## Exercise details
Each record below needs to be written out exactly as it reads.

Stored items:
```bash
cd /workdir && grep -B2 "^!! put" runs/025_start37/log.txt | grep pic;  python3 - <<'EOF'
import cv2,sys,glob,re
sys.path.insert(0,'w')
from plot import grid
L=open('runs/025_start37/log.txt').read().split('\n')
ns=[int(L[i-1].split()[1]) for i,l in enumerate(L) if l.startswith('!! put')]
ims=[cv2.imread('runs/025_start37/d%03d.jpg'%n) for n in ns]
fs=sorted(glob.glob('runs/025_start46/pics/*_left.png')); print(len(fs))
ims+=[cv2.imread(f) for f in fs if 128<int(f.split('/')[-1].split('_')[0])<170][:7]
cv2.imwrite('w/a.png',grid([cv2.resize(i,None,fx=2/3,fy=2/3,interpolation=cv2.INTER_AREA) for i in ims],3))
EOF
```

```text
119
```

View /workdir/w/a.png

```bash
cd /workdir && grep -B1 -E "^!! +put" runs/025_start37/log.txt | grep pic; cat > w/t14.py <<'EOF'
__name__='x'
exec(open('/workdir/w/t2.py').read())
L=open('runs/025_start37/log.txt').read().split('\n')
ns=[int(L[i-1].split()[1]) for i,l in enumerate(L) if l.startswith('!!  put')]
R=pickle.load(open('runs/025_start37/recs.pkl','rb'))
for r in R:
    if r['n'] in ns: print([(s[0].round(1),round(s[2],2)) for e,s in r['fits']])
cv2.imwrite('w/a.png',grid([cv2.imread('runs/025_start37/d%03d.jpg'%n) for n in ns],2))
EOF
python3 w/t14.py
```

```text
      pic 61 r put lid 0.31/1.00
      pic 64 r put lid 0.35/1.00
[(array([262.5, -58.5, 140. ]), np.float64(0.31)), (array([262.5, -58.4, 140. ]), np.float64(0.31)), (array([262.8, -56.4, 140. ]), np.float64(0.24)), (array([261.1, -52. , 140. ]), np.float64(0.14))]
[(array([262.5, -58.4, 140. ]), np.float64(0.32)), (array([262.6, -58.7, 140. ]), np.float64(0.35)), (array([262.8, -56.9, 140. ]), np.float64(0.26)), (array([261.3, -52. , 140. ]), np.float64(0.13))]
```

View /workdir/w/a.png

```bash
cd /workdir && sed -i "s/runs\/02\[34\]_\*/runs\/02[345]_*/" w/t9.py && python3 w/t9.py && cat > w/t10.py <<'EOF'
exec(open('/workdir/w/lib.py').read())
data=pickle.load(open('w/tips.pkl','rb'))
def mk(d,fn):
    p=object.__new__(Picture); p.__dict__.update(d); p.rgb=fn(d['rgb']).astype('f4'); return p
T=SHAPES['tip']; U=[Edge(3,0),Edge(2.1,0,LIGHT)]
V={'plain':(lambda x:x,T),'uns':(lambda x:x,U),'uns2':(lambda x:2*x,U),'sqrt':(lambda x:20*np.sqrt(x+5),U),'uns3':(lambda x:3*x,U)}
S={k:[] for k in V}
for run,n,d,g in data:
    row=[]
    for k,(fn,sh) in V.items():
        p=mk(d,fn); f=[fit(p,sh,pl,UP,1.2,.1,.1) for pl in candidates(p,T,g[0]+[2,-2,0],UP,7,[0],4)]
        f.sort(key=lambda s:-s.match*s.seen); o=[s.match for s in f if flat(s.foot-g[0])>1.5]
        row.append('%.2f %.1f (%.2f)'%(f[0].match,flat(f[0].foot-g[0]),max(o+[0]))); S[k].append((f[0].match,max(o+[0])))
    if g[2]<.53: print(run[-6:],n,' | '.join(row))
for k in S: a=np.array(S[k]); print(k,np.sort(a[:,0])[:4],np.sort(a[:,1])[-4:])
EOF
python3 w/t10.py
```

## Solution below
```bash
cd /workdir && grep -B2 "^!! put" runs/025_start37/log.txt | grep pic;  python3 - <<'EOF'
import cv2,sys,glob,re
sys.path.insert(0,'w')
from plot import grid
L=open('runs/025_start37/log.txt').read().split('\n')
ns=[int(L[i-1].split()[1]) for i,l in enumerate(L) if l.startswith('!! put')]
ims=[cv2.imread('runs/025_start37/d%03d.jpg'%n) for n in ns]
fs=sorted(glob.glob('runs/025_start46/pics/*_left.png')); print(len(fs))
ims+=[cv2.imread(f) for f in fs if 128<int(f.split('/')[-1].split('_')[0])<170][:7]
cv2.imwrite('w/a.png',grid([cv2.resize(i,None,fx=2/3,fy=2/3,interpolation=cv2.INTER_AREA) for i in ims],3))
EOF
```

```text
119
```

View /workdir/w/a.png

```bash
cd /workdir && grep -B1 -E "^!! +put" runs/025_start37/log.txt | grep pic; cat > w/t14.py <<'EOF'
__name__='x'
exec(open('/workdir/w/t2.py').read())
L=open('runs/025_start37/log.txt').read().split('\n')
ns=[int(L[i-1].split()[1]) for i,l in enumerate(L) if l.startswith('!!  put')]
R=pickle.load(open('runs/025_start37/recs.pkl','rb'))
for r in R:
    if r['n'] in ns: print([(s[0].round(1),round(s[2],2)) for e,s in r['fits']])
cv2.imwrite('w/a.png',grid([cv2.imread('runs/025_start37/d%03d.jpg'%n) for n in ns],2))
EOF
python3 w/t14.py
```

```text
      pic 61 r put lid 0.31/1.00
      pic 64 r put lid 0.35/1.00
[(array([262.5, -58.5, 140. ]), np.float64(0.31)), (array([262.5, -58.4, 140. ]), np.float64(0.31)), (array([262.8, -56.4, 140. ]), np.float64(0.24)), (array([261.1, -52. , 140. ]), np.float64(0.14))]
[(array([262.5, -58.4, 140. ]), np.float64(0.32)), (array([262.6, -58.7, 140. ]), np.float64(0.35)), (array([262.8, -56.9, 140. ]), np.float64(0.26)), (array([261.3, -52. , 140. ]), np.float64(0.13))]
```

View /workdir/w/a.png

```bash
cd /workdir && sed -i "s/runs\/02\[34\]_\*/runs\/02[345]_*/" w/t9.py && python3 w/t9.py && cat > w/t10.py <<'EOF'
exec(open('/workdir/w/lib.py').read())
data=pickle.load(open('w/tips.pkl','rb'))
def mk(d,fn):
    p=object.__new__(Picture); p.__dict__.update(d); p.rgb=fn(d['rgb']).astype('f4'); return p
T=SHAPES['tip']; U=[Edge(3,0),Edge(2.1,0,LIGHT)]
V={'plain':(lambda x:x,T),'uns':(lambda x:x,U),'uns2':(lambda x:2*x,U),'sqrt':(lambda x:20*np.sqrt(x+5),U),'uns3':(lambda x:3*x,U)}
S={k:[] for k in V}
for run,n,d,g in data:
    row=[]
    for k,(fn,sh) in V.items():
        p=mk(d,fn); f=[fit(p,sh,pl,UP,1.2,.1,.1) for pl in candidates(p,T,g[0]+[2,-2,0],UP,7,[0],4)]
        f.sort(key=lambda s:-s.match*s.seen); o=[s.match for s in f if flat(s.foot-g[0])>1.5]
        row.append('%.2f %.1f (%.2f)'%(f[0].match,flat(f[0].foot-g[0]),max(o+[0]))); S[k].append((f[0].match,max(o+[0])))
    if g[2]<.53: print(run[-6:],n,' | '.join(row))
for k in S: a=np.array(S[k]); print(k,np.sort(a[:,0])[:4],np.sort(a[:,1])[-4:])
EOF
python3 w/t10.py
```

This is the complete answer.